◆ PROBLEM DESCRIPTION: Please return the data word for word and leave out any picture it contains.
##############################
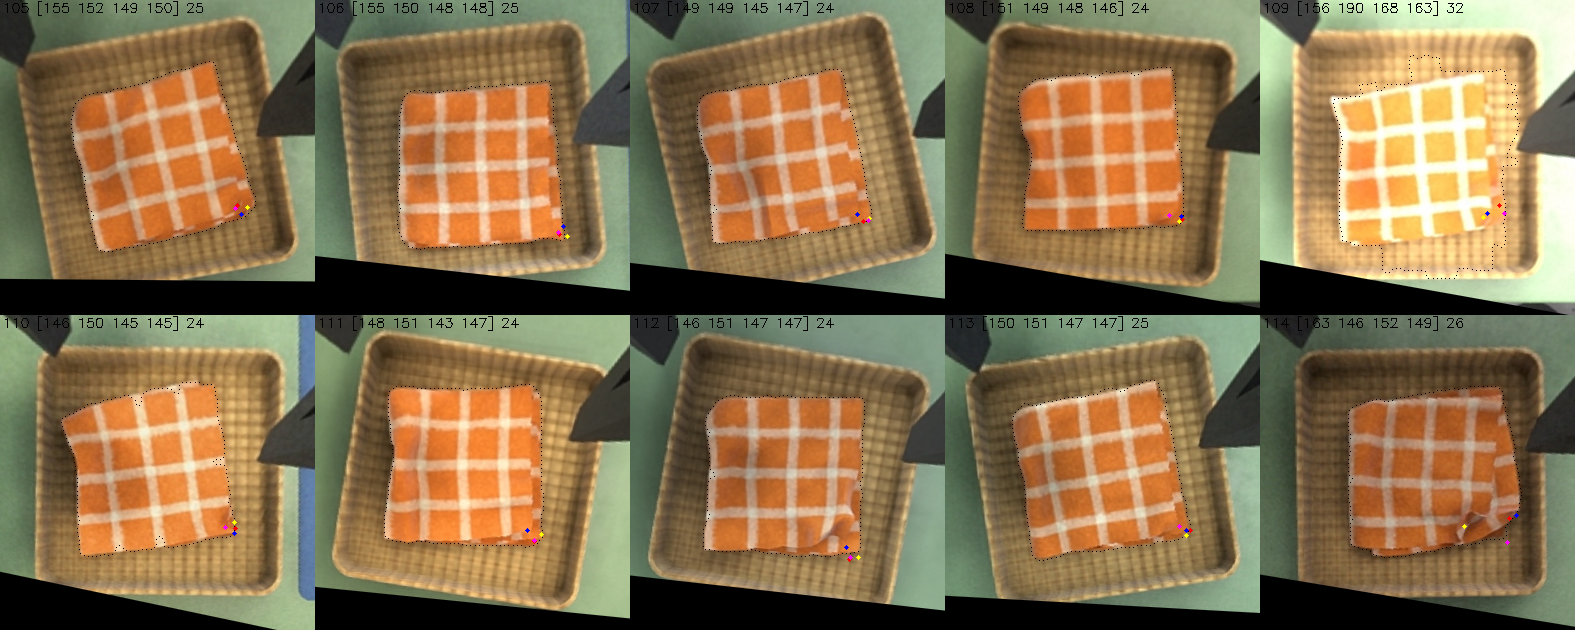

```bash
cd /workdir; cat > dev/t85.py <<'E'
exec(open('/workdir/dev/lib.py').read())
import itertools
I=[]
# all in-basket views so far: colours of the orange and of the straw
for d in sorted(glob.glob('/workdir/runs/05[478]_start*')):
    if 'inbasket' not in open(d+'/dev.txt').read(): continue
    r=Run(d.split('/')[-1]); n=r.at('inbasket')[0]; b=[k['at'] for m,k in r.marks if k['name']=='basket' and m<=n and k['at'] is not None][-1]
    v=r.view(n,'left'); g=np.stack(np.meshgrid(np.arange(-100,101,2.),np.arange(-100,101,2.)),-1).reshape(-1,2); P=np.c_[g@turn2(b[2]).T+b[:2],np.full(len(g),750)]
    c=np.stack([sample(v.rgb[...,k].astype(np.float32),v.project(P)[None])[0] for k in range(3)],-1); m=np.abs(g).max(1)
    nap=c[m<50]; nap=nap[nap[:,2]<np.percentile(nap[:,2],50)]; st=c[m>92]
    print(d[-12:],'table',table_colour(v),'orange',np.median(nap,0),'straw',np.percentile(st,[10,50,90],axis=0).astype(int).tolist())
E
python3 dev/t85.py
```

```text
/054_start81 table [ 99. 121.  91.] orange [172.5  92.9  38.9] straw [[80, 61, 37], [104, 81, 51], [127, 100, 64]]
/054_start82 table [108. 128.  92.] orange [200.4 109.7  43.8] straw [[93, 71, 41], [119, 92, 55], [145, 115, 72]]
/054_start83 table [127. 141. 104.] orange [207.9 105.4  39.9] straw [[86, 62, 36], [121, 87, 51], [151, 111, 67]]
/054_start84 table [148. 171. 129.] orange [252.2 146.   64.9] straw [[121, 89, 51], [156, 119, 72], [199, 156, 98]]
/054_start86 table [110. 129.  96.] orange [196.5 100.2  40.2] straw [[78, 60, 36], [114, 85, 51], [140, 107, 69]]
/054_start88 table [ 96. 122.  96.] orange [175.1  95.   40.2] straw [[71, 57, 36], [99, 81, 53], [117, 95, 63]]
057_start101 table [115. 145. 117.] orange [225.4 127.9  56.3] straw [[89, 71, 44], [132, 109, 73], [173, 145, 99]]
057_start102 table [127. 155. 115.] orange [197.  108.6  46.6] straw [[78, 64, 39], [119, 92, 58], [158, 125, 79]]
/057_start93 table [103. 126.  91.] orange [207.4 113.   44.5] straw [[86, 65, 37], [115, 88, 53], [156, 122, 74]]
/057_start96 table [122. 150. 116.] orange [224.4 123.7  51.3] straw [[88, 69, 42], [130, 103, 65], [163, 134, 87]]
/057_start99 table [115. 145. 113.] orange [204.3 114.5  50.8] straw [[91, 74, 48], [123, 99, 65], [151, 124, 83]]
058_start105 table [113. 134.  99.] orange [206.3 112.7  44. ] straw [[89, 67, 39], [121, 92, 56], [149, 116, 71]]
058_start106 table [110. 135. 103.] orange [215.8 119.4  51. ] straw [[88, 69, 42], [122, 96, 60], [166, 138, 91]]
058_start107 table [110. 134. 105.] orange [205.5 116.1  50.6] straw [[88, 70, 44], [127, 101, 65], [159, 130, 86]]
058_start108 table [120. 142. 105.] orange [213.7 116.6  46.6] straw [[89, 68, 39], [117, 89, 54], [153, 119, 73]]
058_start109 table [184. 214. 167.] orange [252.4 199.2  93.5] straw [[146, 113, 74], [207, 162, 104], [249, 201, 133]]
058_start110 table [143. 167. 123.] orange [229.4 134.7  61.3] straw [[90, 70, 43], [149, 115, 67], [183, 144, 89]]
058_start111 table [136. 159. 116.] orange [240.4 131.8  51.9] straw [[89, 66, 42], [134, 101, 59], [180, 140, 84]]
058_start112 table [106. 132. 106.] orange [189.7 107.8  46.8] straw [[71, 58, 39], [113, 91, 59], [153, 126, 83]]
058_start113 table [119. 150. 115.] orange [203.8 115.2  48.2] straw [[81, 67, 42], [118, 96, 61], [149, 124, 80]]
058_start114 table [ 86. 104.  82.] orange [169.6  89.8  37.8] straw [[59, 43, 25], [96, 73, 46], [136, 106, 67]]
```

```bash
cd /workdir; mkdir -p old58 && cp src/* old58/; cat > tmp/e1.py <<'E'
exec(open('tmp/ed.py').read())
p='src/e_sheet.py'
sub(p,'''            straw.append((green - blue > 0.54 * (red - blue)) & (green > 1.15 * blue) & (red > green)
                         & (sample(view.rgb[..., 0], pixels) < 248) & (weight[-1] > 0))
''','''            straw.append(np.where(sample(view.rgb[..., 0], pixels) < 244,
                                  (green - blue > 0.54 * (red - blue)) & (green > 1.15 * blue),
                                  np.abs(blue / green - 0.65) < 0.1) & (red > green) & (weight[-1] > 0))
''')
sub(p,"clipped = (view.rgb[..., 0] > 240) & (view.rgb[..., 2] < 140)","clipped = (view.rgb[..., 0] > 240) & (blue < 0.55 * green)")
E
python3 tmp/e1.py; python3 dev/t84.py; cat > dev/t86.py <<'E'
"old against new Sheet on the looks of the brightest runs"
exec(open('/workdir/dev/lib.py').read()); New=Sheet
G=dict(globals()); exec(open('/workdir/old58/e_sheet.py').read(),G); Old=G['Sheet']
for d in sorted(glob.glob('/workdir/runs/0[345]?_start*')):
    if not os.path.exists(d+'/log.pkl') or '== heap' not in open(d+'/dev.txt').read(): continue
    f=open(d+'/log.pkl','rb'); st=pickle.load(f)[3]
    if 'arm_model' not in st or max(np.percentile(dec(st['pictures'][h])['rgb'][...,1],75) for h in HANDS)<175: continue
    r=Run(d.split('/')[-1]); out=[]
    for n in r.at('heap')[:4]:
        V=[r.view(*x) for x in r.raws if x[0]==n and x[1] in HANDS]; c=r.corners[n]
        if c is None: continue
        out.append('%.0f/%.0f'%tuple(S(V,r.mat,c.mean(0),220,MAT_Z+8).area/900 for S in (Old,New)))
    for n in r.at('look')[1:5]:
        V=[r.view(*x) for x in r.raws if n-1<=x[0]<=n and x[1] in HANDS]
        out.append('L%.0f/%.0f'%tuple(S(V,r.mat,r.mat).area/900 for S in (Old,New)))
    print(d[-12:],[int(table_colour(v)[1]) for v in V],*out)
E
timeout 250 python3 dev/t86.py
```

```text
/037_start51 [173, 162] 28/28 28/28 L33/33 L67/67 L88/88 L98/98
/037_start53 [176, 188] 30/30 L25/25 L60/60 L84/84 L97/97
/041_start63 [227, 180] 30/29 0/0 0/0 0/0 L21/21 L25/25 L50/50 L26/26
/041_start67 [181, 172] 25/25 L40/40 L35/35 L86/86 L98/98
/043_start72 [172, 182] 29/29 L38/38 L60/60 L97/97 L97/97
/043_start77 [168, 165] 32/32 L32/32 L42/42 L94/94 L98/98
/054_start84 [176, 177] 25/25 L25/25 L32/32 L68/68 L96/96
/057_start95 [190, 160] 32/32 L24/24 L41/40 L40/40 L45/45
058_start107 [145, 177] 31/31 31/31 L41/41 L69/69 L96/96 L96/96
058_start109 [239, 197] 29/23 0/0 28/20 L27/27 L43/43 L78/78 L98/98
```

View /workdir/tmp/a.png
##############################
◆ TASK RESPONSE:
```bash
cd /workdir; cat > dev/t85.py <<'E'
exec(open('/workdir/dev/lib.py').read())
import itertools
I=[]
# all in-basket views so far: colours of the orange and of the straw
for d in sorted(glob.glob('/workdir/runs/05[478]_start*')):
    if 'inbasket' not in open(d+'/dev.txt').read(): continue
    r=Run(d.split('/')[-1]); n=r.at('inbasket')[0]; b=[k['at'] for m,k in r.marks if k['name']=='basket' and m<=n and k['at'] is not None][-1]
    v=r.view(n,'left'); g=np.stack(np.meshgrid(np.arange(-100,101,2.),np.arange(-100,101,2.)),-1).reshape(-1,2); P=np.c_[g@turn2(b[2]).T+b[:2],np.full(len(g),750)]
    c=np.stack([sample(v.rgb[...,k].astype(np.float32),v.project(P)[None])[0] for k in range(3)],-1); m=np.abs(g).max(1)
    nap=c[m<50]; nap=nap[nap[:,2]<np.percentile(nap[:,2],50)]; st=c[m>92]
    print(d[-12:],'table',table_colour(v),'orange',np.median(nap,0),'straw',np.percentile(st,[10,50,90],axis=0).astype(int).tolist())
E
python3 dev/t85.py
```

```text
/054_start81 table [ 99. 121.  91.] orange [172.5  92.9  38.9] straw [[80, 61, 37], [104, 81, 51], [127, 100, 64]]
/054_start82 table [108. 128.  92.] orange [200.4 109.7  43.8] straw [[93, 71, 41], [119, 92, 55], [145, 115, 72]]
/054_start83 table [127. 141. 104.] orange [207.9 105.4  39.9] straw [[86, 62, 36], [121, 87, 51], [151, 111, 67]]
/054_start84 table [148. 171. 129.] orange [252.2 146.   64.9] straw [[121, 89, 51], [156, 119, 72], [199, 156, 98]]
/054_start86 table [110. 129.  96.] orange [196.5 100.2  40.2] straw [[78, 60, 36], [114, 85, 51], [140, 107, 69]]
/054_start88 table [ 96. 122.  96.] orange [175.1  95.   40.2] straw [[71, 57, 36], [99, 81, 53], [117, 95, 63]]
057_start101 table [115. 145. 117.] orange [225.4 127.9  56.3] straw [[89, 71, 44], [132, 109, 73], [173, 145, 99]]
057_start102 table [127. 155. 115.] orange [197.  108.6  46.6] straw [[78, 64, 39], [119, 92, 58], [158, 125, 79]]
/057_start93 table [103. 126.  91.] orange [207.4 113.   44.5] straw [[86, 65, 37], [115, 88, 53], [156, 122, 74]]
/057_start96 table [122. 150. 116.] orange [224.4 123.7  51.3] straw [[88, 69, 42], [130, 103, 65], [163, 134, 87]]
/057_start99 table [115. 145. 113.] orange [204.3 114.5  50.8] straw [[91, 74, 48], [123, 99, 65], [151, 124, 83]]
058_start105 table [113. 134.  99.] orange [206.3 112.7  44. ] straw [[89, 67, 39], [121, 92, 56], [149, 116, 71]]
058_start106 table [110. 135. 103.] orange [215.8 119.4  51. ] straw [[88, 69, 42], [122, 96, 60], [166, 138, 91]]
058_start107 table [110. 134. 105.] orange [205.5 116.1  50.6] straw [[88, 70, 44], [127, 101, 65], [159, 130, 86]]
058_start108 table [120. 142. 105.] orange [213.7 116.6  46.6] straw [[89, 68, 39], [117, 89, 54], [153, 119, 73]]
058_start109 table [184. 214. 167.] orange [252.4 199.2  93.5] straw [[146, 113, 74], [207, 162, 104], [249, 201, 133]]
058_start110 table [143. 167. 123.] orange [229.4 134.7  61.3] straw [[90, 70, 43], [149, 115, 67], [183, 144, 89]]
058_start111 table [136. 159. 116.] orange [240.4 131.8  51.9] straw [[89, 66, 42], [134, 101, 59], [180, 140, 84]]
058_start112 table [106. 132. 106.] orange [189.7 107.8  46.8] straw [[71, 58, 39], [113, 91, 59], [153, 126, 83]]
058_start113 table [119. 150. 115.] orange [203.8 115.2  48.2] straw [[81, 67, 42], [118, 96, 61], [149, 124, 80]]
058_start114 table [ 86. 104.  82.] orange [169.6  89.8  37.8] straw [[59, 43, 25], [96, 73, 46], [136, 106, 67]]
```

```bash
cd /workdir; mkdir -p old58 && cp src/* old58/; cat > tmp/e1.py <<'E'
exec(open('tmp/ed.py').read())
p='src/e_sheet.py'
sub(p,'''            straw.append((green - blue > 0.54 * (red - blue)) & (green > 1.15 * blue) & (red > green)
                         & (sample(view.rgb[..., 0], pixels) < 248) & (weight[-1] > 0))
''','''            straw.append(np.where(sample(view.rgb[..., 0], pixels) < 244,
                                  (green - blue > 0.54 * (red - blue)) & (green > 1.15 * blue),
                                  np.abs(blue / green - 0.65) < 0.1) & (red > green) & (weight[-1] > 0))
''')
sub(p,"clipped = (view.rgb[..., 0] > 240) & (view.rgb[..., 2] < 140)","clipped = (view.rgb[..., 0] > 240) & (blue < 0.55 * green)")
E
python3 tmp/e1.py; python3 dev/t84.py; cat > dev/t86.py <<'E'
"old against new Sheet on the looks of the brightest runs"
exec(open('/workdir/dev/lib.py').read()); New=Sheet
G=dict(globals()); exec(open('/workdir/old58/e_sheet.py').read(),G); Old=G['Sheet']
for d in sorted(glob.glob('/workdir/runs/0[345]?_start*')):
    if not os.path.exists(d+'/log.pkl') or '== heap' not in open(d+'/dev.txt').read(): continue
    f=open(d+'/log.pkl','rb'); st=pickle.load(f)[3]
    if 'arm_model' not in st or max(np.percentile(dec(st['pictures'][h])['rgb'][...,1],75) for h in HANDS)<175: continue
    r=Run(d.split('/')[-1]); out=[]
    for n in r.at('heap')[:4]:
        V=[r.view(*x) for x in r.raws if x[0]==n and x[1] in HANDS]; c=r.corners[n]
        if c is None: continue
        out.append('%.0f/%.0f'%tuple(S(V,r.mat,c.mean(0),220,MAT_Z+8).area/900 for S in (Old,New)))
    for n in r.at('look')[1:5]:
        V=[r.view(*x) for x in r.raws if n-1<=x[0]<=n and x[1] in HANDS]
        out.append('L%.0f/%.0f'%tuple(S(V,r.mat,r.mat).area/900 for S in (Old,New)))
    print(d[-12:],[int(table_colour(v)[1]) for v in V],*out)
E
timeout 250 python3 dev/t86.py
```

```text
/037_start51 [173, 162] 28/28 28/28 L33/33 L67/67 L88/88 L98/98
/037_start53 [176, 188] 30/30 L25/25 L60/60 L84/84 L97/97
/041_start63 [227, 180] 30/29 0/0 0/0 0/0 L21/21 L25/25 L50/50 L26/26
/041_start67 [181, 172] 25/25 L40/40 L35/35 L86/86 L98/98
/043_start72 [172, 182] 29/29 L38/38 L60/60 L97/97 L97/97
/043_start77 [168, 165] 32/32 L32/32 L42/42 L94/94 L98/98
/054_start84 [176, 177] 25/25 L25/25 L32/32 L68/68 L96/96
/057_start95 [190, 160] 32/32 L24/24 L41/40 L40/40 L45/45
058_start107 [145, 177] 31/31 31/31 L41/41 L69/69 L96/96 L96/96
058_start109 [239, 197] 29/23 0/0 28/20 L27/27 L43/43 L78/78 L98/98
```

View /workdir/tmp/a.png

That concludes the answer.